- Born: July 13, 1936 (age 90) Timmins, Ontario, Canada
- Occupations: Writer, director, producer
- Spouse: divorced
- Children: 4

= Sandor Stern =

Canadian writer, director and film producer

Sandor Stern (born July 13, 1936) is a Canadian writer, director and film producer best known for his horror films.

==Personal life==

Born in the northern Canadian town of Timmins, Ontario; raised in the small town of Prescott, Ontario, on the St. Lawrence River; Sandor Stern was drawn to short story writing while in high school and began writing stage plays while attending the University of Toronto. Though he planned to obtain a degree in teaching, a physician-uncle suggested that medicine might offer more involving experiences for an aspiring writer.

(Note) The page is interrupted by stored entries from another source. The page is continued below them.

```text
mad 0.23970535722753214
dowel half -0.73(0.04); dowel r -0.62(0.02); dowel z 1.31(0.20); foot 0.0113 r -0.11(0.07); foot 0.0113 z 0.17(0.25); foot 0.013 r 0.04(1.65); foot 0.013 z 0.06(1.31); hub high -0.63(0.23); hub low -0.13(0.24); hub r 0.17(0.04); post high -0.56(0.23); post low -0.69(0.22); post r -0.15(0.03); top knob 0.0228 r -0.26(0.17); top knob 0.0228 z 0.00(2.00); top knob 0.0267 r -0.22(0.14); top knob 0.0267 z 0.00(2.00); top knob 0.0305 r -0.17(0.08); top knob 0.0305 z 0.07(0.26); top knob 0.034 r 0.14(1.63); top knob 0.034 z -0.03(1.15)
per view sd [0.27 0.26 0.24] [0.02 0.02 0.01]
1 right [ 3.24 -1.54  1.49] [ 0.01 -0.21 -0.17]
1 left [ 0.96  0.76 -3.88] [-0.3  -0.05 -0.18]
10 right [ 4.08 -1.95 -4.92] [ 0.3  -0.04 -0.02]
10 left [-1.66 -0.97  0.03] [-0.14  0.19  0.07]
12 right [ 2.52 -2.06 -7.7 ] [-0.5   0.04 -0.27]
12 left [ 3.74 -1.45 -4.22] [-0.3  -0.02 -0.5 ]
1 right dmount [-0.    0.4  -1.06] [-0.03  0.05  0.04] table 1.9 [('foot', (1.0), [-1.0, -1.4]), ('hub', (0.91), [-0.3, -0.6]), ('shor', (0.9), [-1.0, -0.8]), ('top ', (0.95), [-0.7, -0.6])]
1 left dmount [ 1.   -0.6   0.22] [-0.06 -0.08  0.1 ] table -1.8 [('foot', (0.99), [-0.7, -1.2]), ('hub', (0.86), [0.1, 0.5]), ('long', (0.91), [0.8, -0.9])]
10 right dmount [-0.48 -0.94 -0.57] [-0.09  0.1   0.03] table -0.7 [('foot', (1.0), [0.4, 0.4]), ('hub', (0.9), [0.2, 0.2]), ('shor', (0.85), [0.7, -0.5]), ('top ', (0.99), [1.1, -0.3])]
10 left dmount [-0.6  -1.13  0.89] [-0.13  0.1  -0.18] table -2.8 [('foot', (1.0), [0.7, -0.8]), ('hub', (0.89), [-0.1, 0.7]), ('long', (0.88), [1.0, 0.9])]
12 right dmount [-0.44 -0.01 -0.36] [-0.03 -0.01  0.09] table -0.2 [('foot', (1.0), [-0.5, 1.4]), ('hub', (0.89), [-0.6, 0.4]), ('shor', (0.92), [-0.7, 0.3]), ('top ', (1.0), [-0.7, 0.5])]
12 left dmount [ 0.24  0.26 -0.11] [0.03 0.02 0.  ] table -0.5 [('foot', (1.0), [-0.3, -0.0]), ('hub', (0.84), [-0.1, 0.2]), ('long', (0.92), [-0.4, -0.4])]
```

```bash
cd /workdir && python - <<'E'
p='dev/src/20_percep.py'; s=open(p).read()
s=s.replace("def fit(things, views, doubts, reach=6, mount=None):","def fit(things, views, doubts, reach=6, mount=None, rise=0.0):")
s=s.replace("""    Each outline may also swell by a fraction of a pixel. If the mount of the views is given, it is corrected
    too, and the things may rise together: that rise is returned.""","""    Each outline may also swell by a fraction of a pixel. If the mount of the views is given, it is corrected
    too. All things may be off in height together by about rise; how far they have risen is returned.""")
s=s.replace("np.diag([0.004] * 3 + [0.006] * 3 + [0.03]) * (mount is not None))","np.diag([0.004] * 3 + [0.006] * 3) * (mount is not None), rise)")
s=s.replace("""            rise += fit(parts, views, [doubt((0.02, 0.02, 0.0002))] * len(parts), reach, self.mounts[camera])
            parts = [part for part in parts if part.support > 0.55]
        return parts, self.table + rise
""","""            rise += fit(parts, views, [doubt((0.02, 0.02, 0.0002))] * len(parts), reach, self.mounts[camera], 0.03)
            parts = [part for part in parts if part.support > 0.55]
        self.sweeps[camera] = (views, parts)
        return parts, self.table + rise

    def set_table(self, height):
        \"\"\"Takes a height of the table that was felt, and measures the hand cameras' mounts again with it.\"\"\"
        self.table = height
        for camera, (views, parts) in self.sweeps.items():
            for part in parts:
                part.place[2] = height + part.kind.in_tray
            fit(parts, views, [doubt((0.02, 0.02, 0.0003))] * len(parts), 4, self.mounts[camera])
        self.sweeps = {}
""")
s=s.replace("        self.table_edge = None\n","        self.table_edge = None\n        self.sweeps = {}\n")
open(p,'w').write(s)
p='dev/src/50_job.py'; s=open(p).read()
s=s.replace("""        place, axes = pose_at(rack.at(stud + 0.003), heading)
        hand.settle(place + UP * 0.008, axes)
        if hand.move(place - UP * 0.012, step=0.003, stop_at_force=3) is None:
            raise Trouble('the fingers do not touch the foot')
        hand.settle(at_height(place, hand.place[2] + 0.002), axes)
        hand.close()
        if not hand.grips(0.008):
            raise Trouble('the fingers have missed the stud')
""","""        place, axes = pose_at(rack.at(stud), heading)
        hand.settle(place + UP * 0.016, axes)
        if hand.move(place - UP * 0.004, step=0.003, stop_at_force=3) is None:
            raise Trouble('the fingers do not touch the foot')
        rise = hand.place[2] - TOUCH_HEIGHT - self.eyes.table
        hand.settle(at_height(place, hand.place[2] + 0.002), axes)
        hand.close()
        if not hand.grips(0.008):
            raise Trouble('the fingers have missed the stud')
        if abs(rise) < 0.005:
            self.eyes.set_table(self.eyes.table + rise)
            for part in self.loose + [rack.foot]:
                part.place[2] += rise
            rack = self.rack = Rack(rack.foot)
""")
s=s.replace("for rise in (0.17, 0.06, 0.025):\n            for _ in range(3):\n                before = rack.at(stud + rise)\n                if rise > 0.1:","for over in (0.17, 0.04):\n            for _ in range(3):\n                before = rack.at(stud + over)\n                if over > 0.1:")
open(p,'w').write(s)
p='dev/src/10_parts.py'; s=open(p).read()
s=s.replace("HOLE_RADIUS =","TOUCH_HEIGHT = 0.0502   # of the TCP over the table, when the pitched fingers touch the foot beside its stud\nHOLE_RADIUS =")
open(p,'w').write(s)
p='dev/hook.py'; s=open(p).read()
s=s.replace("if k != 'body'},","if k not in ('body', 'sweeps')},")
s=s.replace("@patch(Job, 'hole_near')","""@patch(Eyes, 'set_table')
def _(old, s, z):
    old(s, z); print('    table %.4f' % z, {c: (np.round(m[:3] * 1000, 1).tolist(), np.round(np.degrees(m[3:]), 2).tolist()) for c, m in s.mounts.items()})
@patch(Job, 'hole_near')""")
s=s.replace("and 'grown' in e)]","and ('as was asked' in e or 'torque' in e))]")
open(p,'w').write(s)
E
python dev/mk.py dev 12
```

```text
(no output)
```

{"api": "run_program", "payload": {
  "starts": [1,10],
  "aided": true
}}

Heeding that advice, Stern enrolled in Medical School at the University of Toronto. During his schooling, he continued to write, switching to TV scripts, and selling his first script to the Canadian Broadcasting Corporation prior to his graduation in 1961. Three of his four sons formed the successful Los Angeles hardcore punk band Youth Brigade, and its almost 30-year-old record label Better Youth Organization.

==Career==
Setting up a private practice in Toronto, Stern continued to write; adding songwriting and variety sketch writing to his credits. Over the next five years, he wrote numerous shows for the CBC until demand for his work allowed him to give up the practice of medicine and devote full time to writing. He wrote the CTV network's first drama Rumble of Silence (1968) and created the CBC network's medical series Corwin (1969). Deciding to try his luck in Hollywood, Stern arrived in LA and immediately landed an assignment to write an episode of NBC's The Bold Ones. He quickly moved on to other episodic dramas such as Ironside (1969) and onto producing with The Mod Squad (1971) and Doc Elliot (1973). His TV movie producing began in 1974 with The Strange and Deadly Occurrence. In 1979, The Seeding of Sarah Burns was his first directing assignment, and in 1982 he directed and wrote the teleplay for the CBS made-for-television film, Muggable Mary, Street Cop. He also created the short-lived 1983 CBS TV series Cutter to Houston. Since then he has written and/or directed more than 35 movies, including the screenplays for three feature films: The Amityville Horror (1979), Fast Break (1979) (winner of the 1979 NAACP Image Award for best screenplay) and Pin (which he also directed). Stern was divorced from wife, Marlene, in 1975 and from wife, Kandy, in 2018. He is presently single. His recent credits include co-writing the Lifetime cable movie You Belong To Me (2007) His first novel, The Life and Adventures of Ralph, The Cat was published in 2008. His short story, "My Grandfather Clock" was published in the anthology, "Canadian Voices" in 2009. His anthology of short stories, "The Karma Chronicles" was published in 2010. In 2023 he published the novel "Material Witness".